Lawsuit Seeks To Overturn Changes To National Environmental Law
Friday, July 31, 2020
Photo by Ben Margot AP
A large coalition of environmental and recreational groups is challenging the Trump Administration’s changes to the National Environmental Policy Act, or NEPA.
Those changes were made official this week after President Donald Trump signing an executive order two weeks ago.
At a July 15 Georgia news conference announcing the change, Trump said NEPA is being modernized and simplified, as part of his push to eliminate government regulations.
"We are here today to celebrate a historic breakthrough that will transform the lives of workers and families all across our nation," Trump said. “For decades, the single biggest obstacle to building a modern transportation system has been the mountains and mountains of bureaucratic red tape in Washington, D.C."
Critics decried the changes and they said there will be fewer environmental and public reviews of projects on federal lands.
More than 20 groups are suing the Trump Administration over the change.
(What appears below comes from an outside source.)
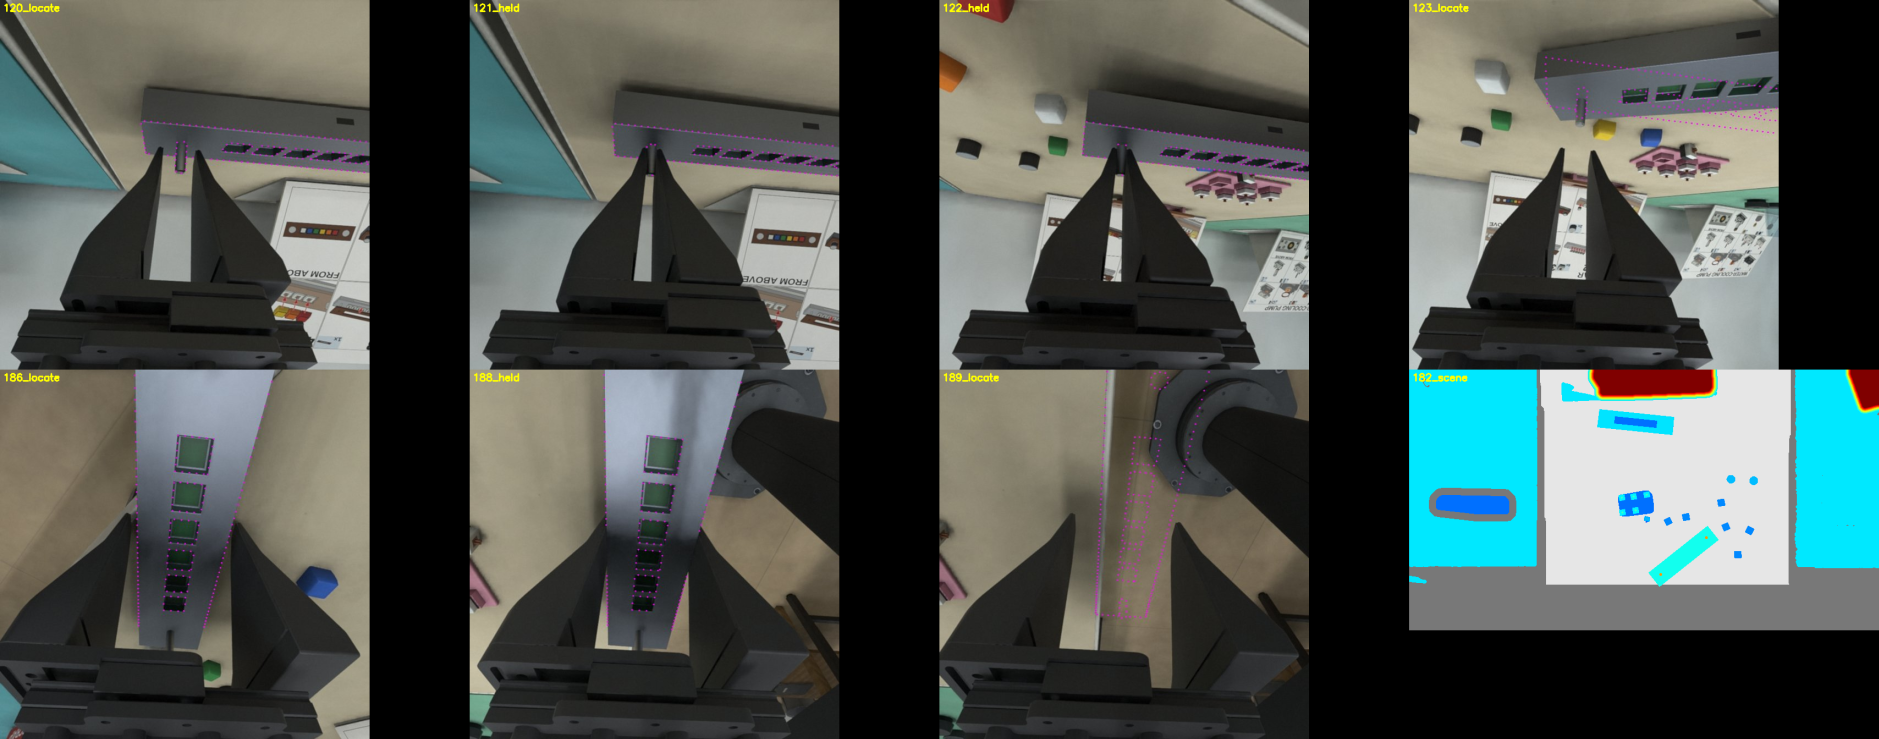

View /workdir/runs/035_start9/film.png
The Western Environmental Law Center, the Center for Biological Diversity, Earth Justice, and the National Parks Conservation Association are just some of the organizations asking to have the changes overturned.
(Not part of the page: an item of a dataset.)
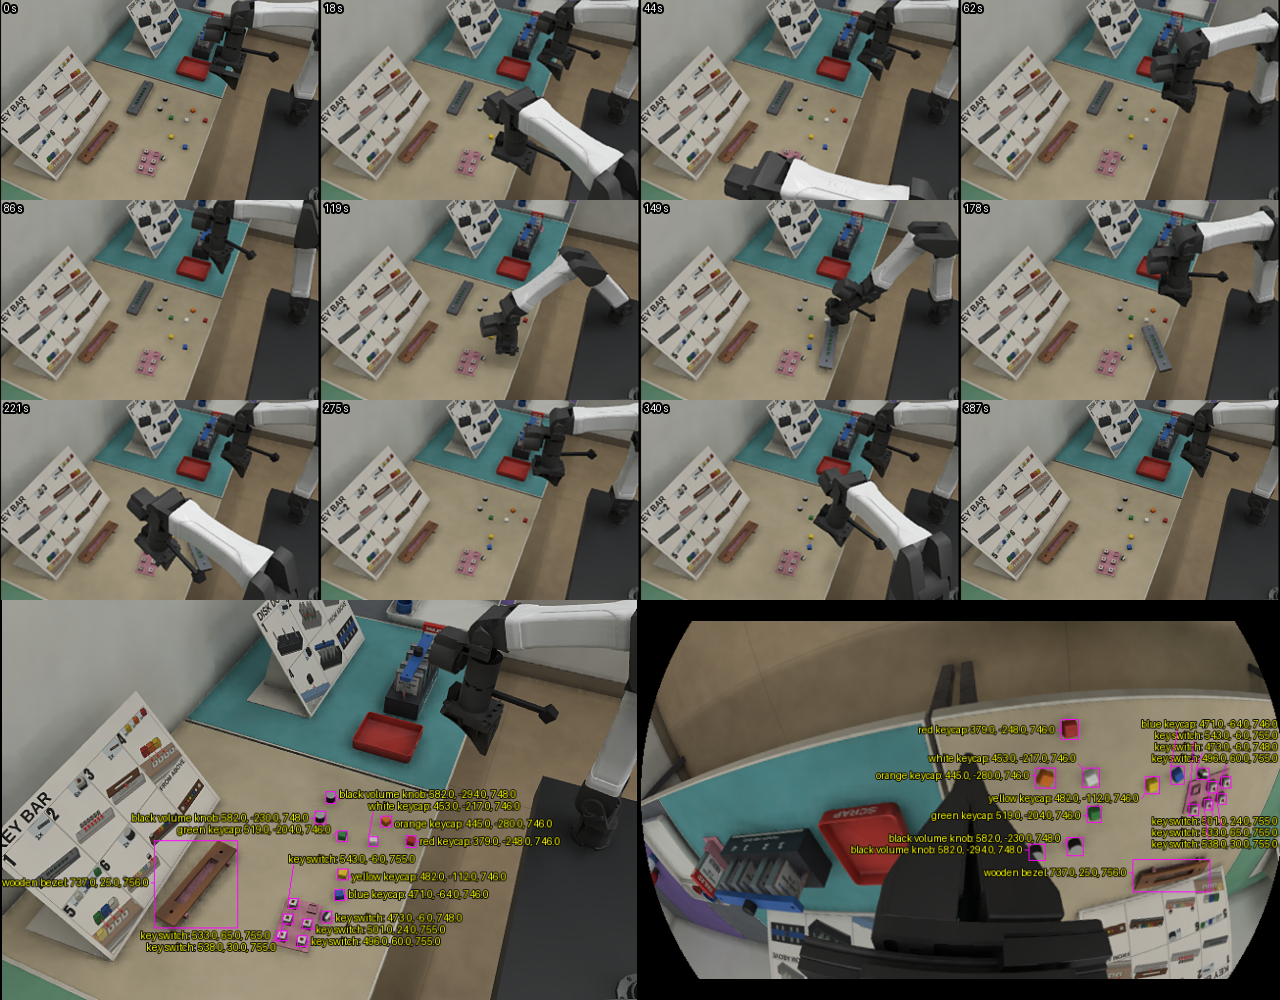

“These changes are so substantial that they really change the fundamental playing field and the legal framework under which federal agencies make decisions,” said Susan Jane Brown of the Western Environmental Law Center.
The executive order undermines an important cornerstone of the nation’s environmental protections and Brown said the law has worked to protect delicate habitat for decades.
“We talk about the National Environmental Policy Act as the Magna Carta of American environmental law. And it really was,” Brown said. “It was a sea change. It was promulgated in 1979 and so it had the benefit of the 1960s and 1970s where we had a growing awareness of the environmental and social justice issues associated with federal actions.”
The federal suit was filed in the northern district of California.
There is no request for an injunction to put the changes on hold until there’s a ruling in the case.